その名は

聖書: マタイによる福音書 1章 22節~25節

2020年12月6日(日): 待降節第2主日礼拝・アドベント説教

 「マリアはヨセフと婚約していたが、二人が一緒になる前に、聖霊によって身ごもっていることが明らかになった(1:18)」。婚約中の二人にとって、あまりに大きな衝撃でした。「ヨセフは正しい人であったので、マリアのことを表ざたにするのを望まず、ひそかに縁を切ろうと決心した(1:19)」。
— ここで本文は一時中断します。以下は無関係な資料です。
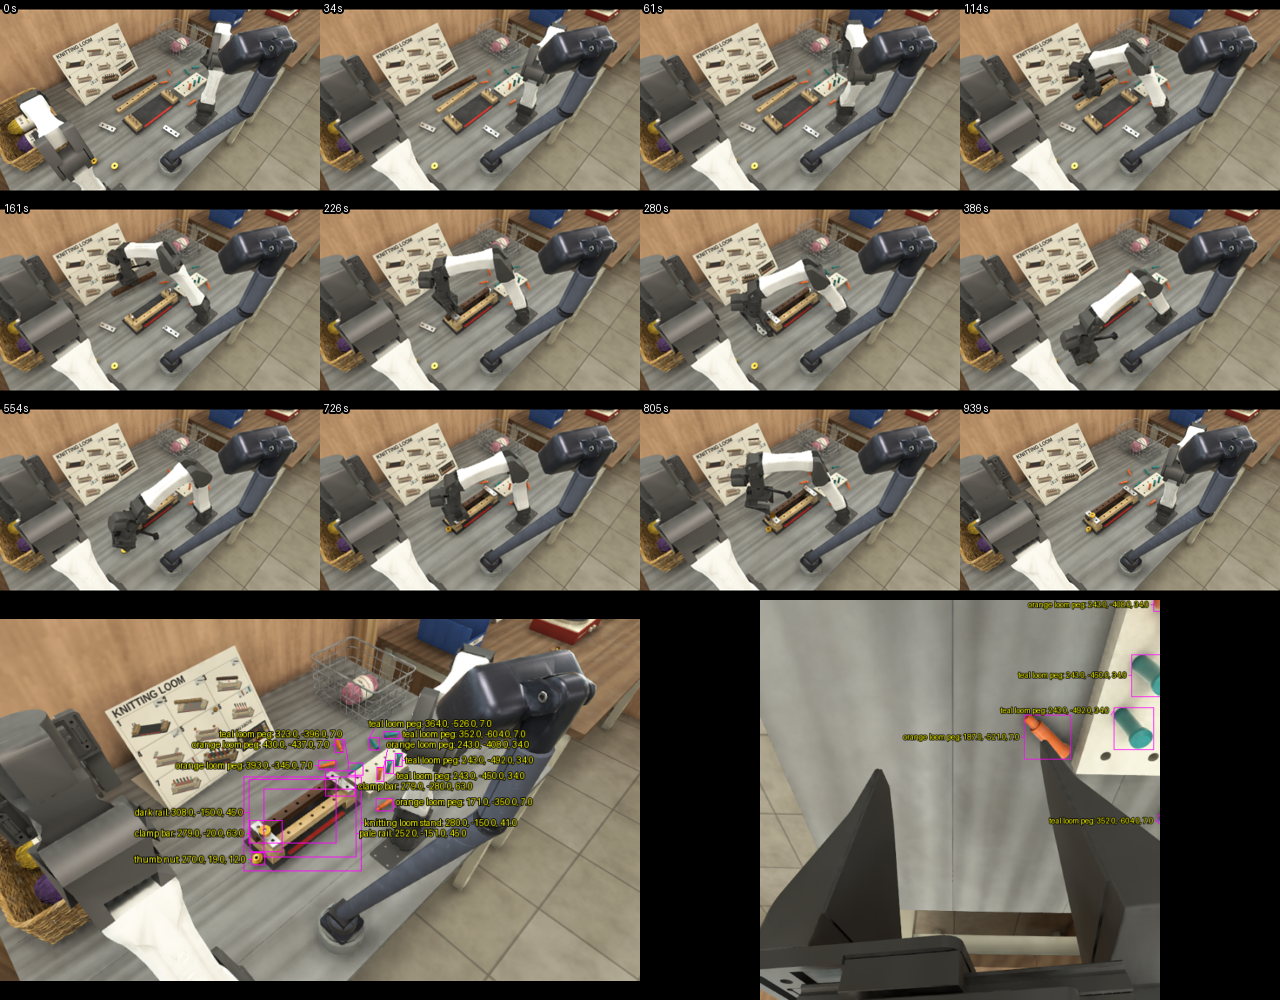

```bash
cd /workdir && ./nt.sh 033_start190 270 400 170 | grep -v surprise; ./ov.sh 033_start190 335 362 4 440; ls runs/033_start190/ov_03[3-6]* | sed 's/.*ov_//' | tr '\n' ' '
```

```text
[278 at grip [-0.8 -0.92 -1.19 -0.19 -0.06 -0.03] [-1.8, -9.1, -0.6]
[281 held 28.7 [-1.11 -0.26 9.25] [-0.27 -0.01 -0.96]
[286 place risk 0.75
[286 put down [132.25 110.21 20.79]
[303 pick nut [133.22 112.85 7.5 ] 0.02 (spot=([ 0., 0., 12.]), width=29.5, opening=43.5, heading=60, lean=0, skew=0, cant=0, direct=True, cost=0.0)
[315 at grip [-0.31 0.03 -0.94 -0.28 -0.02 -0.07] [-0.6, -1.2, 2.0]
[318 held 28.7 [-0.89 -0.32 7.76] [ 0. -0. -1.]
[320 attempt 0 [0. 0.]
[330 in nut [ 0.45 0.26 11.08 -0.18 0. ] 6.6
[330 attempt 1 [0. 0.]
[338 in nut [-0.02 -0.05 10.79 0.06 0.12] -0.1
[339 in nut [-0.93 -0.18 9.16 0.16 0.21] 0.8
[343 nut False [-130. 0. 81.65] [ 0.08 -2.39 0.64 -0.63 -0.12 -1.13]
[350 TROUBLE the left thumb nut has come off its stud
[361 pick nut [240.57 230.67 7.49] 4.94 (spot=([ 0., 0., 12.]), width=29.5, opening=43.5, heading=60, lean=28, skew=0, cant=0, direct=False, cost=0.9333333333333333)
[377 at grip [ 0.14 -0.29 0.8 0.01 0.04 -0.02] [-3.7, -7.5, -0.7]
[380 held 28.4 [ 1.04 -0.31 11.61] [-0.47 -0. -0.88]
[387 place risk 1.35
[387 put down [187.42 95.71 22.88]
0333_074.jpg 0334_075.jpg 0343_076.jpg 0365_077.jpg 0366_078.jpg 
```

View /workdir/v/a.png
それは、ヨセフの優しさだったのかもしれません。
 ただこのとき、一番に求められたのは、優しさだったのでしょうか。「ダビデの子ヨセフ、恐れず妻マリアを迎え入れなさい(1:20)」。「その子をイエスと名付けなさい(1:21)」。恐れず共にあるために、一番に求められたのは、その名の確かさに頼ることです。「見よ、おとめが身ごもって男の子を産む。その名はインマヌエルと呼ばれる(1:23)」。
 紀元前のこと、ユダの王アハズは、レツィンとペカの連合軍に対抗するために、北の大国アッシリアに頼ろうとしました。ただこのとき、一番に求められたのは、神に頼ることでした。しかしアハズ王は、預言者イザヤの忠告を聞かず、アッシリアに頼って勝利を得ました。ただそれも束の間、今度はアッシリアによって攻め込まれてしまいました。
 これが、人の力に頼った結果ではないか。700年のときを経て、イザヤの言葉が、ヨセフの脳裏を駆け巡ります。今こそ、インマヌエルの神に頼るときです。ヨセフは、長い眠りから覚めて、マリアとその子を迎え入れました。神はいつも、一番よいものをくださいます。共にあるために、一番大切な独り子を送ってくださいました。その名の確かさに、頼るものでありたい。